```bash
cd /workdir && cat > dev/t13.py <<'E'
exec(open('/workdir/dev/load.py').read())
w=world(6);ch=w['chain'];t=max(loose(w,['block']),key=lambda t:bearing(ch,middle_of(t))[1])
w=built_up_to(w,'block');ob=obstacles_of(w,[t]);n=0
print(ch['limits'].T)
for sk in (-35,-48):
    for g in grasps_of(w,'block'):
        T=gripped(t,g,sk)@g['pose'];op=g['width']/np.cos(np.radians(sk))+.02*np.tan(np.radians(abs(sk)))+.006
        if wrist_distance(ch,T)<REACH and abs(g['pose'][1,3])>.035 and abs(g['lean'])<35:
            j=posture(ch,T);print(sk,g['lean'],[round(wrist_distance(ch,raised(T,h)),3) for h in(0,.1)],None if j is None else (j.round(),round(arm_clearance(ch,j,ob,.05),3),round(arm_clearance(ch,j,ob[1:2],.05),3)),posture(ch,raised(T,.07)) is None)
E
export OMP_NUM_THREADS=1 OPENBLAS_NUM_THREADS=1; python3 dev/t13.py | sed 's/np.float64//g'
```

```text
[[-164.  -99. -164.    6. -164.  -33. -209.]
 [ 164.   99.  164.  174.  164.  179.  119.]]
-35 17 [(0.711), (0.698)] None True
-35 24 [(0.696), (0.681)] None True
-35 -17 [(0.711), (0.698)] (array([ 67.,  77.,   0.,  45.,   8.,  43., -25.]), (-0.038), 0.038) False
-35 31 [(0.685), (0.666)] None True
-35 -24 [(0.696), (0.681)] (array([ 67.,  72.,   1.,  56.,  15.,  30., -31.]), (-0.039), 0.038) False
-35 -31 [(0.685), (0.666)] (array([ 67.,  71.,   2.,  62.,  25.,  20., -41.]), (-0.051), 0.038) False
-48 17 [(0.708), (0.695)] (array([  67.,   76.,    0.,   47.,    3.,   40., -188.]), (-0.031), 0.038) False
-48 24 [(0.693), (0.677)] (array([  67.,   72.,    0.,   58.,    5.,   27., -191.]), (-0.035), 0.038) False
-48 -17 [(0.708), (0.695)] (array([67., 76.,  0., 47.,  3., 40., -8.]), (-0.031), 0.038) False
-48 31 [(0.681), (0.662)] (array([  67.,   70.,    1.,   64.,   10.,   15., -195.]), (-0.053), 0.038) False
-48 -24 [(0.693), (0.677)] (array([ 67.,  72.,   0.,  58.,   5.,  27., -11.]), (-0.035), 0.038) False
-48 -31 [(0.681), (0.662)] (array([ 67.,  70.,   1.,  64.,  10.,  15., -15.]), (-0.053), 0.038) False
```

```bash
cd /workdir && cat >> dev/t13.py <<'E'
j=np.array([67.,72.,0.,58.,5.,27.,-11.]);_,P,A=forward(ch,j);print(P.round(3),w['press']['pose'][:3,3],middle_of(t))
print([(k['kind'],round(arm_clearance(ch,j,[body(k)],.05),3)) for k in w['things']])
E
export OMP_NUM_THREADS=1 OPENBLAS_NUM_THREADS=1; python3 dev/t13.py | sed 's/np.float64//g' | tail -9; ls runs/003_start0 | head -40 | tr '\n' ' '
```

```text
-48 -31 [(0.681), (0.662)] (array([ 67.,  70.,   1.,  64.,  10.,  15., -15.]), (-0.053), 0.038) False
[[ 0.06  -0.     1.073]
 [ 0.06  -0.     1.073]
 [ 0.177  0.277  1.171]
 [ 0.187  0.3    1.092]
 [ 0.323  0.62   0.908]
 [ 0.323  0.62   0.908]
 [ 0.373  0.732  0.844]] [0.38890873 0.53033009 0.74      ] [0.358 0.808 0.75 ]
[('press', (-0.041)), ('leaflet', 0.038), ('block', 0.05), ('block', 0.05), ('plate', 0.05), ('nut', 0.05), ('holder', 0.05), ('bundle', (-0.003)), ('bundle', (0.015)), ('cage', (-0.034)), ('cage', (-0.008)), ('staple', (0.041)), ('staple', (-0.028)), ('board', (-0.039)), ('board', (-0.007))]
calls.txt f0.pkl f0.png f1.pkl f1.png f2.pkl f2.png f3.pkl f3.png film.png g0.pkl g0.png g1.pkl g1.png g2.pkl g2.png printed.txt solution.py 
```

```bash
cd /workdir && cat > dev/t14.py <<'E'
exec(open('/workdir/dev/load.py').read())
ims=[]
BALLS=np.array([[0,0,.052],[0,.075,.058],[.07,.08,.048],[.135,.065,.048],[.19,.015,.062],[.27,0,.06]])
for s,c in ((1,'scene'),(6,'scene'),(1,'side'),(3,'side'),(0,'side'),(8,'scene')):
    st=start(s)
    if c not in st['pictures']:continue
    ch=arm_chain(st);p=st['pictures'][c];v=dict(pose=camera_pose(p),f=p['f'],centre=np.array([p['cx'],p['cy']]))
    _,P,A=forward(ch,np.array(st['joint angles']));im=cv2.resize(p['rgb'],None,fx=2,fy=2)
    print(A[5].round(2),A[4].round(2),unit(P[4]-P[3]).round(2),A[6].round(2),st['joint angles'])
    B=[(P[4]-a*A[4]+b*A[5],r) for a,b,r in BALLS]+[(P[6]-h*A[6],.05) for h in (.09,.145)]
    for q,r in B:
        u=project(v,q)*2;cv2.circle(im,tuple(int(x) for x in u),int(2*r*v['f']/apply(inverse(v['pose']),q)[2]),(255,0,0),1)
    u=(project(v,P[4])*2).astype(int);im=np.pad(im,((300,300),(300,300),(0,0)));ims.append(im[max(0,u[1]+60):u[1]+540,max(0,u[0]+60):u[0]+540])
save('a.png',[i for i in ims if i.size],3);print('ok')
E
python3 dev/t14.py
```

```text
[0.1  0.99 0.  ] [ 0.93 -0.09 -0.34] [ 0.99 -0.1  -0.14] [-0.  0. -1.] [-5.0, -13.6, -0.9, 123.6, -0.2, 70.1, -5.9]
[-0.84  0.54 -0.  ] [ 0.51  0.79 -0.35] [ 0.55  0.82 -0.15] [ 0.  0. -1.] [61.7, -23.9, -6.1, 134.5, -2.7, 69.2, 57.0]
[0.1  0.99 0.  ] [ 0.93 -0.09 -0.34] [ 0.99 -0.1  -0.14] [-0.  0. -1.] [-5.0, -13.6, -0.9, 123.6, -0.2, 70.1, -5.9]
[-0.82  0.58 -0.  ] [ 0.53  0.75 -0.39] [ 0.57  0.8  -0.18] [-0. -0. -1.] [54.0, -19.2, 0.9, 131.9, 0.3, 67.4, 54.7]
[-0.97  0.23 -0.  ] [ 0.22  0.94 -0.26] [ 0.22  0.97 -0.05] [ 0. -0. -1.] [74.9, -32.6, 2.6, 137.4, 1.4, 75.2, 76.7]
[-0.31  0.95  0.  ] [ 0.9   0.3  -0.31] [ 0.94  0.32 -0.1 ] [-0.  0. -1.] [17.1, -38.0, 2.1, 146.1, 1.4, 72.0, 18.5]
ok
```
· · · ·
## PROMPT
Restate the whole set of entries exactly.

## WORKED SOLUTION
```bash
cd /workdir && cat > dev/t13.py <<'E'
exec(open('/workdir/dev/load.py').read())
w=world(6);ch=w['chain'];t=max(loose(w,['block']),key=lambda t:bearing(ch,middle_of(t))[1])
w=built_up_to(w,'block');ob=obstacles_of(w,[t]);n=0
print(ch['limits'].T)
for sk in (-35,-48):
    for g in grasps_of(w,'block'):
        T=gripped(t,g,sk)@g['pose'];op=g['width']/np.cos(np.radians(sk))+.02*np.tan(np.radians(abs(sk)))+.006
        if wrist_distance(ch,T)<REACH and abs(g['pose'][1,3])>.035 and abs(g['lean'])<35:
            j=posture(ch,T);print(sk,g['lean'],[round(wrist_distance(ch,raised(T,h)),3) for h in(0,.1)],None if j is None else (j.round(),round(arm_clearance(ch,j,ob,.05),3),round(arm_clearance(ch,j,ob[1:2],.05),3)),posture(ch,raised(T,.07)) is None)
E
export OMP_NUM_THREADS=1 OPENBLAS_NUM_THREADS=1; python3 dev/t13.py | sed 's/np.float64//g'
```

```text
[[-164.  -99. -164.    6. -164.  -33. -209.]
 [ 164.   99.  164.  174.  164.  179.  119.]]
-35 17 [(0.711), (0.698)] None True
-35 24 [(0.696), (0.681)] None True
-35 -17 [(0.711), (0.698)] (array([ 67.,  77.,   0.,  45.,   8.,  43., -25.]), (-0.038), 0.038) False
-35 31 [(0.685), (0.666)] None True
-35 -24 [(0.696), (0.681)] (array([ 67.,  72.,   1.,  56.,  15.,  30., -31.]), (-0.039), 0.038) False
-35 -31 [(0.685), (0.666)] (array([ 67.,  71.,   2.,  62.,  25.,  20., -41.]), (-0.051), 0.038) False
-48 17 [(0.708), (0.695)] (array([  67.,   76.,    0.,   47.,    3.,   40., -188.]), (-0.031), 0.038) False
-48 24 [(0.693), (0.677)] (array([  67.,   72.,    0.,   58.,    5.,   27., -191.]), (-0.035), 0.038) False
-48 -17 [(0.708), (0.695)] (array([67., 76.,  0., 47.,  3., 40., -8.]), (-0.031), 0.038) False
-48 31 [(0.681), (0.662)] (array([  67.,   70.,    1.,   64.,   10.,   15., -195.]), (-0.053), 0.038) False
-48 -24 [(0.693), (0.677)] (array([ 67.,  72.,   0.,  58.,   5.,  27., -11.]), (-0.035), 0.038) False
-48 -31 [(0.681), (0.662)] (array([ 67.,  70.,   1.,  64.,  10.,  15., -15.]), (-0.053), 0.038) False
```

```bash
cd /workdir && cat >> dev/t13.py <<'E'
j=np.array([67.,72.,0.,58.,5.,27.,-11.]);_,P,A=forward(ch,j);print(P.round(3),w['press']['pose'][:3,3],middle_of(t))
print([(k['kind'],round(arm_clearance(ch,j,[body(k)],.05),3)) for k in w['things']])
E
export OMP_NUM_THREADS=1 OPENBLAS_NUM_THREADS=1; python3 dev/t13.py | sed 's/np.float64//g' | tail -9; ls runs/003_start0 | head -40 | tr '\n' ' '
```

```text
-48 -31 [(0.681), (0.662)] (array([ 67.,  70.,   1.,  64.,  10.,  15., -15.]), (-0.053), 0.038) False
[[ 0.06  -0.     1.073]
 [ 0.06  -0.     1.073]
 [ 0.177  0.277  1.171]
 [ 0.187  0.3    1.092]
 [ 0.323  0.62   0.908]
 [ 0.323  0.62   0.908]
 [ 0.373  0.732  0.844]] [0.38890873 0.53033009 0.74      ] [0.358 0.808 0.75 ]
[('press', (-0.041)), ('leaflet', 0.038), ('block', 0.05), ('block', 0.05), ('plate', 0.05), ('nut', 0.05), ('holder', 0.05), ('bundle', (-0.003)), ('bundle', (0.015)), ('cage', (-0.034)), ('cage', (-0.008)), ('staple', (0.041)), ('staple', (-0.028)), ('board', (-0.039)), ('board', (-0.007))]
calls.txt f0.pkl f0.png f1.pkl f1.png f2.pkl f2.png f3.pkl f3.png film.png g0.pkl g0.png g1.pkl g1.png g2.pkl g2.png printed.txt solution.py 
```

```bash
cd /workdir && cat > dev/t14.py <<'E'
exec(open('/workdir/dev/load.py').read())
ims=[]
BALLS=np.array([[0,0,.052],[0,.075,.058],[.07,.08,.048],[.135,.065,.048],[.19,.015,.062],[.27,0,.06]])
for s,c in ((1,'scene'),(6,'scene'),(1,'side'),(3,'side'),(0,'side'),(8,'scene')):
    st=start(s)
    if c not in st['pictures']:continue
    ch=arm_chain(st);p=st['pictures'][c];v=dict(pose=camera_pose(p),f=p['f'],centre=np.array([p['cx'],p['cy']]))
    _,P,A=forward(ch,np.array(st['joint angles']));im=cv2.resize(p['rgb'],None,fx=2,fy=2)
    print(A[5].round(2),A[4].round(2),unit(P[4]-P[3]).round(2),A[6].round(2),st['joint angles'])
    B=[(P[4]-a*A[4]+b*A[5],r) for a,b,r in BALLS]+[(P[6]-h*A[6],.05) for h in (.09,.145)]
    for q,r in B:
        u=project(v,q)*2;cv2.circle(im,tuple(int(x) for x in u),int(2*r*v['f']/apply(inverse(v['pose']),q)[2]),(255,0,0),1)
    u=(project(v,P[4])*2).astype(int);im=np.pad(im,((300,300),(300,300),(0,0)));ims.append(im[max(0,u[1]+60):u[1]+540,max(0,u[0]+60):u[0]+540])
save('a.png',[i for i in ims if i.size],3);print('ok')
E
python3 dev/t14.py
```

```text
[0.1  0.99 0.  ] [ 0.93 -0.09 -0.34] [ 0.99 -0.1  -0.14] [-0.  0. -1.] [-5.0, -13.6, -0.9, 123.6, -0.2, 70.1, -5.9]
[-0.84  0.54 -0.  ] [ 0.51  0.79 -0.35] [ 0.55  0.82 -0.15] [ 0.  0. -1.] [61.7, -23.9, -6.1, 134.5, -2.7, 69.2, 57.0]
[0.1  0.99 0.  ] [ 0.93 -0.09 -0.34] [ 0.99 -0.1  -0.14] [-0.  0. -1.] [-5.0, -13.6, -0.9, 123.6, -0.2, 70.1, -5.9]
[-0.82  0.58 -0.  ] [ 0.53  0.75 -0.39] [ 0.57  0.8  -0.18] [-0. -0. -1.] [54.0, -19.2, 0.9, 131.9, 0.3, 67.4, 54.7]
[-0.97  0.23 -0.  ] [ 0.22  0.94 -0.26] [ 0.22  0.97 -0.05] [ 0. -0. -1.] [74.9, -32.6, 2.6, 137.4, 1.4, 75.2, 76.7]
[-0.31  0.95  0.  ] [ 0.9   0.3  -0.31] [ 0.94  0.32 -0.1 ] [-0.  0. -1.] [17.1, -38.0, 2.1, 146.1, 1.4, 72.0, 18.5]
ok
```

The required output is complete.